Boris Alexandrovich Bakhmeteff | |
---|---|
Born |
Tbilisi, Georgia |
May 14, 1880
Died | July 21, 1951 Brookfield, Connecticut |
(aged 71)
Cause of death | Heart attack |
Boris Alexandrovich Bakhmeteff (Russian: Борис Александрович Бахметев) (also spelled Bakhmetieff or Bakhmetev) (May 14, 1880 – July 21, 1951) was an engineer, businessman, professor of civil engineering at Columbia University and the only ambassador of the Russian Provisional Government to the United States. He was unrelated to his predecessor as ambassador, George Bakhmeteff.

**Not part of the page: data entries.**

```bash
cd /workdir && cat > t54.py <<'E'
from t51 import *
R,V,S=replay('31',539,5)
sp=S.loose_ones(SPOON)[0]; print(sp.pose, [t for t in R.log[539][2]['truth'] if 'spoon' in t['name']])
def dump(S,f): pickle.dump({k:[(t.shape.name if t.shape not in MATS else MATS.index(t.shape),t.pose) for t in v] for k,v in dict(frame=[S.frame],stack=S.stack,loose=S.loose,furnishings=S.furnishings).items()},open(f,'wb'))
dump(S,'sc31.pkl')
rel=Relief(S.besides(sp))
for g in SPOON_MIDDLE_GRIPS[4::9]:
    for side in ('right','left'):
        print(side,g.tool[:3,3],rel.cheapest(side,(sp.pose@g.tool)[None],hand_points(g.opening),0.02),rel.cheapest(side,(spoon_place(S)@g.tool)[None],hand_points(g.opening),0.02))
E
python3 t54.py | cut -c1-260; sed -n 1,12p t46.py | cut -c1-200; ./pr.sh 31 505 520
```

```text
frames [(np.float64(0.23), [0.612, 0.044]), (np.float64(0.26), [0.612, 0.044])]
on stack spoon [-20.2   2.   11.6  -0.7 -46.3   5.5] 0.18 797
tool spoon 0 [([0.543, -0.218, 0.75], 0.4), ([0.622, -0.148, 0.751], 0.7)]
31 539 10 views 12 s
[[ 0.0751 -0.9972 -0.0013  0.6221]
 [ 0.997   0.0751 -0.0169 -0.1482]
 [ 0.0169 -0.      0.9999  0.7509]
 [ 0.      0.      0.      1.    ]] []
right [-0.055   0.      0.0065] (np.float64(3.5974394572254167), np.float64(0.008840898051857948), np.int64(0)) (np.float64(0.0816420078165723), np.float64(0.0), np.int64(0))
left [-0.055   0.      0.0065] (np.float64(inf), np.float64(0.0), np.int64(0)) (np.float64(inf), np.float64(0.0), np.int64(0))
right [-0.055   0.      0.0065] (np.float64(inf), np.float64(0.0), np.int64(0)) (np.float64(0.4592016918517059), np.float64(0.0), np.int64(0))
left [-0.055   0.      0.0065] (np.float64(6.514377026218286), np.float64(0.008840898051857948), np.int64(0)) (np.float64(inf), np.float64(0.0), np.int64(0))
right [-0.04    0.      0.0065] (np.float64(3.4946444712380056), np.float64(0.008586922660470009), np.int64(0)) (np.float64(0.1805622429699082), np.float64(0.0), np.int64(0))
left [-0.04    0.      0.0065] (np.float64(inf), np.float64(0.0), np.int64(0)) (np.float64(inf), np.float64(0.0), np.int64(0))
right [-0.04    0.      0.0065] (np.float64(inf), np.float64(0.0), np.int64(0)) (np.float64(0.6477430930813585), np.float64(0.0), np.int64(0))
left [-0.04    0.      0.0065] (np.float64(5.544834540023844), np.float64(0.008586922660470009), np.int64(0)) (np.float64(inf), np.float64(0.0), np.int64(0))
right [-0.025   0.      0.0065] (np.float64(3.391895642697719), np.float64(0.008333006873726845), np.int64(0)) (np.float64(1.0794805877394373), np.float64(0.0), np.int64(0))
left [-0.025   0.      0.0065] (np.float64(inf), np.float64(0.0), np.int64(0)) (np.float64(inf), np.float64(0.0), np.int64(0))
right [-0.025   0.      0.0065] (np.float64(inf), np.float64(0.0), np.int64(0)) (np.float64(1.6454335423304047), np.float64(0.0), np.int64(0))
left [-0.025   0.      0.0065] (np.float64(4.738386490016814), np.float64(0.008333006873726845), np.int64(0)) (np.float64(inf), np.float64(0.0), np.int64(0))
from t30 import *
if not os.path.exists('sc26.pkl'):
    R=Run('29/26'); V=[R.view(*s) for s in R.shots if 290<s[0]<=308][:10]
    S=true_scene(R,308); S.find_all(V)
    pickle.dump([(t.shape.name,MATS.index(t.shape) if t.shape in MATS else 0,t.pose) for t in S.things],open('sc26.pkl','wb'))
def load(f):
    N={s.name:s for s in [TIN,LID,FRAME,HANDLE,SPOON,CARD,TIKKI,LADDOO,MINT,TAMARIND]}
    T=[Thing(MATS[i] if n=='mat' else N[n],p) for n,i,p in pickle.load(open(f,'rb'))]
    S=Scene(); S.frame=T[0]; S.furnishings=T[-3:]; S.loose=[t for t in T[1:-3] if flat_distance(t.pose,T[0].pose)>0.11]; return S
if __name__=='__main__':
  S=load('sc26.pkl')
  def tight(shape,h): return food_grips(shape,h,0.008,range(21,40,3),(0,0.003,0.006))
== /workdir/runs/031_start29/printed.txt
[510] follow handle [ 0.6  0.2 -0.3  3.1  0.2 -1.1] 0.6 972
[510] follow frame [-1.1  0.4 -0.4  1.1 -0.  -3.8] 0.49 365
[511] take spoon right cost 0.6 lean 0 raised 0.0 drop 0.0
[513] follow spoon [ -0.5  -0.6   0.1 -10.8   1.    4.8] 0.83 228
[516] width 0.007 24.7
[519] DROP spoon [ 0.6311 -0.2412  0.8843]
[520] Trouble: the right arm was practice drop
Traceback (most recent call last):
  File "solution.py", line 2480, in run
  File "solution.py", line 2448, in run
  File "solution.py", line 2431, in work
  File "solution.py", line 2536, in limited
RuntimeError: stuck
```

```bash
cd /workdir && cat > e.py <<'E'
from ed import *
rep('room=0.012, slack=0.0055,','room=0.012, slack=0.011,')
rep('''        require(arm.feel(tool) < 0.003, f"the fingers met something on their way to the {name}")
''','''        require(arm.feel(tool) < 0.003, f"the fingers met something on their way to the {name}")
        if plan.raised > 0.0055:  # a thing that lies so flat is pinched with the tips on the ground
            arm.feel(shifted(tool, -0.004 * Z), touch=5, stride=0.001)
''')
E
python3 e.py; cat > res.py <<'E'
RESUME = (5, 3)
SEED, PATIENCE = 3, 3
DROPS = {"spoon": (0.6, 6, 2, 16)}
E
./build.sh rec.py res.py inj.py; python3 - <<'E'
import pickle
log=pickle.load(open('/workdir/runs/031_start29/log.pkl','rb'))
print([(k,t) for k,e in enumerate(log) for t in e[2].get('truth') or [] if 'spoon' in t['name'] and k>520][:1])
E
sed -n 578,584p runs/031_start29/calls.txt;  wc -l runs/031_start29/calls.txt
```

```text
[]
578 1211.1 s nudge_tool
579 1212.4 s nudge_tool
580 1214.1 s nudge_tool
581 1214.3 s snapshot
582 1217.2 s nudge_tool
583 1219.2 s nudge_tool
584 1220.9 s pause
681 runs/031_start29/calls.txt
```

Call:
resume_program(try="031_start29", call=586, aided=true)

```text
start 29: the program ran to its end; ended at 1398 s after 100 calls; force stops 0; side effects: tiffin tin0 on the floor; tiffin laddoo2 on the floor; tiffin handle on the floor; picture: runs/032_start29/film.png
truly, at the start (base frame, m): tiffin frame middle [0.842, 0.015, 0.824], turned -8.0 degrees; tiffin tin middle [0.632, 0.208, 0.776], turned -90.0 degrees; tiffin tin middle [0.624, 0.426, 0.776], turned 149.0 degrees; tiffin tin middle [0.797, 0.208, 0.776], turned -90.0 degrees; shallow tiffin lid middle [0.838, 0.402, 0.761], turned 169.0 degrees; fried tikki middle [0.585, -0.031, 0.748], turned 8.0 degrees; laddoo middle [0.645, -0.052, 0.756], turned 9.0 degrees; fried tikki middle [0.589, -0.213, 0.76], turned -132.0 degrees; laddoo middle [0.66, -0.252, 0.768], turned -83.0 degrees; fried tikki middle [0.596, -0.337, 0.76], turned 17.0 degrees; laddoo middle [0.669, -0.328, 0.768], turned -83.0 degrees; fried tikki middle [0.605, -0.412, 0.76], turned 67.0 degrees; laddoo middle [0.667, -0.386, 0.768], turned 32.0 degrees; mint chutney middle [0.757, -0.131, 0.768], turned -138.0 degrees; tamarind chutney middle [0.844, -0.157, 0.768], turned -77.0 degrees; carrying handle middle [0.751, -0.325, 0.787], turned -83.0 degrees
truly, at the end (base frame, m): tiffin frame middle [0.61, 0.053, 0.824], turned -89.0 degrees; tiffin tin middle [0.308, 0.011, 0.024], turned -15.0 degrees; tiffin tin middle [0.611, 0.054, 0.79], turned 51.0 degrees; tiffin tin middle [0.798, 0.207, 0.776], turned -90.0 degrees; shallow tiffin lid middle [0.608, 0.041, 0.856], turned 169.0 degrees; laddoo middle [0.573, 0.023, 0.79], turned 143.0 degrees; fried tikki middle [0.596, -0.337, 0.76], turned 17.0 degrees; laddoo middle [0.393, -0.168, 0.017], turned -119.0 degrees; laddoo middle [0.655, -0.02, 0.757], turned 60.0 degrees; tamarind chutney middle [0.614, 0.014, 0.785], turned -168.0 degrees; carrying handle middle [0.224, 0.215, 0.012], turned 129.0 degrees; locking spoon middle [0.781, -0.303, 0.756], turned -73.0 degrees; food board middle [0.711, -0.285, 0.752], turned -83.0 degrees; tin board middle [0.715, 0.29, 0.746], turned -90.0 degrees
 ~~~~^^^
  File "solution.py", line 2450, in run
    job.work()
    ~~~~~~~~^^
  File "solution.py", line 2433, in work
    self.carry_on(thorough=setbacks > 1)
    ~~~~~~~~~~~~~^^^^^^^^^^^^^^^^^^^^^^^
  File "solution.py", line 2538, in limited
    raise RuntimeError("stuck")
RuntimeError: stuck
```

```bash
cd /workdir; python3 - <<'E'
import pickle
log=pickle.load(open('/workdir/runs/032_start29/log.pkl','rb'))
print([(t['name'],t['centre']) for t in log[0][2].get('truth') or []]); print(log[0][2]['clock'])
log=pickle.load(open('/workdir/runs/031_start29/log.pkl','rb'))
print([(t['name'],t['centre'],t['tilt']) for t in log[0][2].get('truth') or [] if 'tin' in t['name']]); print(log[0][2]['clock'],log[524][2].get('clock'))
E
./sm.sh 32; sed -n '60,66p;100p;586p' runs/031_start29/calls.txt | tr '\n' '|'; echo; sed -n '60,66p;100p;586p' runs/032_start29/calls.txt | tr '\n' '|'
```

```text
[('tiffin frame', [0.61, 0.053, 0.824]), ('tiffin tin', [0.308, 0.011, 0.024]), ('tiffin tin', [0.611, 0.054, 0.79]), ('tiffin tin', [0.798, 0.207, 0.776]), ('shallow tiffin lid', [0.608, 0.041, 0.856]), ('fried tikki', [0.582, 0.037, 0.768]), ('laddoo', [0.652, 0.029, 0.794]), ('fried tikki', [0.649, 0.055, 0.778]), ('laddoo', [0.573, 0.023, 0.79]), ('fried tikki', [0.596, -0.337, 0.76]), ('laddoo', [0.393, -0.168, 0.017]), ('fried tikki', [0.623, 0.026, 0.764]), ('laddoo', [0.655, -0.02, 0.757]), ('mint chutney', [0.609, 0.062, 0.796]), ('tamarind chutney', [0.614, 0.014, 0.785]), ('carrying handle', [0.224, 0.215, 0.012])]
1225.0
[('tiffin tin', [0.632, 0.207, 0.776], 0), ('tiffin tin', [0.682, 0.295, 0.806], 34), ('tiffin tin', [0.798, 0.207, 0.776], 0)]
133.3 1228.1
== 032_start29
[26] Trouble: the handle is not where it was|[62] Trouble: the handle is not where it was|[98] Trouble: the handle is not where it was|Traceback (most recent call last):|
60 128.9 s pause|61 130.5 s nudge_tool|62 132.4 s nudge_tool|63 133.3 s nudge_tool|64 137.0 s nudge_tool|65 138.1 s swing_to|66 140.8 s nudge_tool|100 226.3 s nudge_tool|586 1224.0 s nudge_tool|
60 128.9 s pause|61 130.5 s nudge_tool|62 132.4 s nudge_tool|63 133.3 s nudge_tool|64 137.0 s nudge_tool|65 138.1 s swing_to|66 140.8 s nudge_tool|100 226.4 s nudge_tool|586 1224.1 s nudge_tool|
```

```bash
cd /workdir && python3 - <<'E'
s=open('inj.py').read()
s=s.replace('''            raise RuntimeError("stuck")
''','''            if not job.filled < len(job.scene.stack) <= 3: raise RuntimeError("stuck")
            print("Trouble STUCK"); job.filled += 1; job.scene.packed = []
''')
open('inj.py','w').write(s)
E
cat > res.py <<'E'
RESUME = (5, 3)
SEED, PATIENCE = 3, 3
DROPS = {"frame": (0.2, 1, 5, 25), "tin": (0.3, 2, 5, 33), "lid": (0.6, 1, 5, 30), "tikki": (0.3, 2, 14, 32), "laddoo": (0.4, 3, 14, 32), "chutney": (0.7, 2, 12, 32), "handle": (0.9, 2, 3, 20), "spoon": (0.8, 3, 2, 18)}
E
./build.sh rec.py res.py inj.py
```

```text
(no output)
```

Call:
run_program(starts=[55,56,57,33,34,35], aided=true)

He was born on May 14, 1880 in Tbilisi, Georgia. He married Helen on July 22, 1905, in Kineshma, Russia.
His wife Helen died in 1921.
His position as ambassador was recognized by the United States government until his resignation in June 1922, when he established the Lion Match Company with other Russian immigrants.
He introduced the concept of specific energy in hydraulics in his thesis and book Hydraulics of Open Channels in 1932.
He married Marie C. Cole in 1938 in Duval County, Florida.
In 1947 he received the Norman Medal of the American Society of Civil Engineers.
He died on July 21, 1951, in Brookfield, Connecticut, of a heart attack.
The Russian archives and a professorship of Russian at Columbia are named after him, as is a Harvard research fellowship in hydraulics.
Boris Bakhmeteff was also on the Board of Directors for the Tolstoy Foundation Center in Valley Cottage, New York.